Come già illustrato nel nostro articolo del 12.06 u.s., nei giorni scorsi Confindustria ha fornito alcune utili indicazioni in tema di responsabilità amministrativa degli enti ai tempi dell’emergenza sanitaria.

Affrontando l’argomento, Confindustria è arrivata ad affermare che è ragionevole escludere profili di responsabilità, anche sotto il profilo 231, in capo al datore di lavoro e all’impresa che abbiano adottato e concretamente implementato le misure anti contagio prescritte dalle Autorità pubbliche.

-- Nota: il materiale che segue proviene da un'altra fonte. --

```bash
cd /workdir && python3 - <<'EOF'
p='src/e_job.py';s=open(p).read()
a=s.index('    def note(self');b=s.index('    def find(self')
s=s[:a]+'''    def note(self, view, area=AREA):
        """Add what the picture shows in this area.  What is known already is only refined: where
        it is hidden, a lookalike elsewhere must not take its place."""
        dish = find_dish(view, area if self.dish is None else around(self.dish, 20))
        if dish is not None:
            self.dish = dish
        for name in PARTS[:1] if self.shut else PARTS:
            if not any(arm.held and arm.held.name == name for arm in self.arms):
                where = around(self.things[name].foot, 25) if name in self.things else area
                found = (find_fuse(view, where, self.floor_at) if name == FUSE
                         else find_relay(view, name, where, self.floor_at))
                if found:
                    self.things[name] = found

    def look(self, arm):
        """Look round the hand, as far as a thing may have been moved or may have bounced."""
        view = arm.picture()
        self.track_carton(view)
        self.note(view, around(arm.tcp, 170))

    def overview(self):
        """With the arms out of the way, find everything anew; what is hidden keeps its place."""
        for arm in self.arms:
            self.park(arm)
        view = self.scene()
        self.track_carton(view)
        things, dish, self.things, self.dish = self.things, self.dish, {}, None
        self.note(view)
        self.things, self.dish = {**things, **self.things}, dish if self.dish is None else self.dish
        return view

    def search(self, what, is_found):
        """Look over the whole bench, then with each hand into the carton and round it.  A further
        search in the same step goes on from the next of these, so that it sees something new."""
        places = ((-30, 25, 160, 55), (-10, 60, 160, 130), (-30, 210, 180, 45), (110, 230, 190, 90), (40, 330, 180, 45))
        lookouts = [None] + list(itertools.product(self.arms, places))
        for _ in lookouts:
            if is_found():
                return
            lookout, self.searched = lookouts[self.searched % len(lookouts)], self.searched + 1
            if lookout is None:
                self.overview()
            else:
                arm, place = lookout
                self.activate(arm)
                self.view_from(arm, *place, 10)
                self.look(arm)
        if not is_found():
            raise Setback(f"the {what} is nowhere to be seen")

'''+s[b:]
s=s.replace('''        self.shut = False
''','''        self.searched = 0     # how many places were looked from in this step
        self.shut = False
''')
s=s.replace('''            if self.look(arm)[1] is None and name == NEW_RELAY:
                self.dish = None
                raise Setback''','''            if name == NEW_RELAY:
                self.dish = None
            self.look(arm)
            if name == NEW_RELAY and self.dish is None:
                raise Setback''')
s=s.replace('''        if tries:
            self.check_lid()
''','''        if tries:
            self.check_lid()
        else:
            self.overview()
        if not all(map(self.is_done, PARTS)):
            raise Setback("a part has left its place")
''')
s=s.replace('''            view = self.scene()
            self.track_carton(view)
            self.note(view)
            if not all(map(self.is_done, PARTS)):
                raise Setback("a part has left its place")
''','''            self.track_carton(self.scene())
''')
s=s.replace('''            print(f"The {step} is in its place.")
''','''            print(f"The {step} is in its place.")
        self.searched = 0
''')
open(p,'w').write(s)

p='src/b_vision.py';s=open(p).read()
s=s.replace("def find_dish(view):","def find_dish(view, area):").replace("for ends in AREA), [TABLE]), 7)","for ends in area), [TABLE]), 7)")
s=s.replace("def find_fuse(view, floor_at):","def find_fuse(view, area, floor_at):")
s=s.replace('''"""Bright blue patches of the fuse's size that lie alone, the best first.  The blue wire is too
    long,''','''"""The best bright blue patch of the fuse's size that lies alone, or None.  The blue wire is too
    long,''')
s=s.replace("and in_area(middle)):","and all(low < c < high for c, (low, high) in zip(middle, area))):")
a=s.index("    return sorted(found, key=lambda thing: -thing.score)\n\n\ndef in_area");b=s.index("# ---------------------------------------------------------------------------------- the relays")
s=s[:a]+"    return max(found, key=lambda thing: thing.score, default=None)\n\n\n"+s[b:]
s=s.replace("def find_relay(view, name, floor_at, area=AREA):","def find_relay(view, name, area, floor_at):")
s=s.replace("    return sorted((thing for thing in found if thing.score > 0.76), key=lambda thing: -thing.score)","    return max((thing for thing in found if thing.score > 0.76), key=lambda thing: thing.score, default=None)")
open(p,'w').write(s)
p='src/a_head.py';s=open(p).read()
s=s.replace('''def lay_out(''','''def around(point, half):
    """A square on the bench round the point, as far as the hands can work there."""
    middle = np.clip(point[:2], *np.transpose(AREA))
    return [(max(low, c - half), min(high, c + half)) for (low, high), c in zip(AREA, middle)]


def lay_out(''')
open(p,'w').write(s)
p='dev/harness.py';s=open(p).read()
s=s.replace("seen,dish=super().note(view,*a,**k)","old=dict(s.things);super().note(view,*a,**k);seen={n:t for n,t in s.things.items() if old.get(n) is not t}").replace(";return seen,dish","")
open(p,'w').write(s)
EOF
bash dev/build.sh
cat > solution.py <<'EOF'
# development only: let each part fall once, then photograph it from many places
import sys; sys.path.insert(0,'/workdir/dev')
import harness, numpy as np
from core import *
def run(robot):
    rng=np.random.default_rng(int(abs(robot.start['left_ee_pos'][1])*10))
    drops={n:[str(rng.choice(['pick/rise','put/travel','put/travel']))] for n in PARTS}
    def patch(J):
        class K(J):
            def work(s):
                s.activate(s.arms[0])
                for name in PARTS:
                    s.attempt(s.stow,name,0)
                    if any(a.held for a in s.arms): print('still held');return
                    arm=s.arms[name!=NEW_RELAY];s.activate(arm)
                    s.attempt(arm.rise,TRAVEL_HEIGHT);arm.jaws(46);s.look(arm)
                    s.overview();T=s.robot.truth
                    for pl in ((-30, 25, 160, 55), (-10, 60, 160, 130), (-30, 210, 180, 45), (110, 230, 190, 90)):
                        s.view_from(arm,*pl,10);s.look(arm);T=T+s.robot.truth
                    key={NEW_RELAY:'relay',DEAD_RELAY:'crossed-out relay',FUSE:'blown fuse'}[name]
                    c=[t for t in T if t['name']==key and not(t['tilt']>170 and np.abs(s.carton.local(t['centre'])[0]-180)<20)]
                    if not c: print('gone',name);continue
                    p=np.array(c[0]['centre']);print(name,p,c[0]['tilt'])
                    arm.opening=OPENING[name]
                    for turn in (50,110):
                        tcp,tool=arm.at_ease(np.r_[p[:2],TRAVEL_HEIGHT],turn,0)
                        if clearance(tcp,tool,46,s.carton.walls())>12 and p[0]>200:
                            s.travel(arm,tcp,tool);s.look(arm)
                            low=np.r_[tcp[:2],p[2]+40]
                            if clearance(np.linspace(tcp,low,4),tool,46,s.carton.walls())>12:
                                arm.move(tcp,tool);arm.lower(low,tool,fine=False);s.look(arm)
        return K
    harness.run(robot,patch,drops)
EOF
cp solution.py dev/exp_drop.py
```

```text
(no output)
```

L’impostazione, del tutto condivisibile, è – come rilevato da Confindustria stessa – in linea con quanto già affermato dal Ministero del Lavoro e delle politiche sociali e dall’INAIL, nonché con la disposizione introdotta con la legge di conversione del decreto c.d. Liquidità.

Ed infatti:

  • Il Ministero del Lavoro, in risposta ad un’interrogazione parlamentare del 5 maggio scorso aveva affermato che “… la diffusione ubiquitaria del virus Sars-CoV-2, la molteplicità delle modalità e delle occasioni di contagio e la circostanza che la normativa di sicurezza per contrastare la diffusione del contagio è oggetto di continuo aggiornamento da parte degli organismi tecnico-scientifici che supportano il Governo, rendono particolarmente problematica la configurabilità di una responsabilità civile o penale del datore di lavoro che operi nel rispetto delle regole. Una responsabilità sarebbe, infatti, ipotizzabile solo in via residuale, nei casi di inosservanza delle disposizioni a tutela della salute dei lavoratori e, in particolare, di quelle emanate dalle autorità governative per contrastare la già menzionata emergenza epidemiologica
  • L’INAIL, con la circolare n. 22 del 20 maggio scorso, ha chiarito che il riconoscimento delle infezioni da Covid-19 dei lavoratori come infortunio sul lavoro non comporta automaticamente l’accertamento della responsabilità civile o penale in capo al datore di lavoro. Non possono, infatti, confondersi i presupposti per l’erogazione di un indennizzo INAIL (si pensi ad un infortunio in “occasione di lavoro”, che è indennizzato anche se avvenuto per caso fortuito o per colpa esclusiva del lavoratore) con i presupposti per la responsabilità civile e penale che devono essere, invece, rigorosamente accertati con criteri diversi. In questi casi, infatti, oltre alla prova del nesso di causalità occorre anche quella dell’imputabilità, quantomeno a titolo di colpa, della condotta tenuta dal datore di lavoro. Per tale ragione, ha affermato l’INAIL, la responsabilità del datore di lavoro è ipotizzabile solo in caso di violazione della legge o degli obblighi previsti da Protocolli e Linee guida governativi e regionali.
  • Con la legge di conversione del decreto c.d. Cura Italia, è stata approvata una disposizione (l’art. 29-bis) che chiarisce che i datori di lavoro adempiono agli obblighi di cui all’art. 2087 c.c. (norma che impone all’imprenditore di adottare le misure che, secondo la particolarità del lavoro, l’esperienza e la tecnica, sono necessarie a tutelare l’integrità fisica e la personalità morale dei prestatori di lavoro) mediante l’applicazione e il mantenimento – e quindi la corretta implementazione nell’operatività aziendale – delle misure anti contagio previste dai Protocolli di sicurezza.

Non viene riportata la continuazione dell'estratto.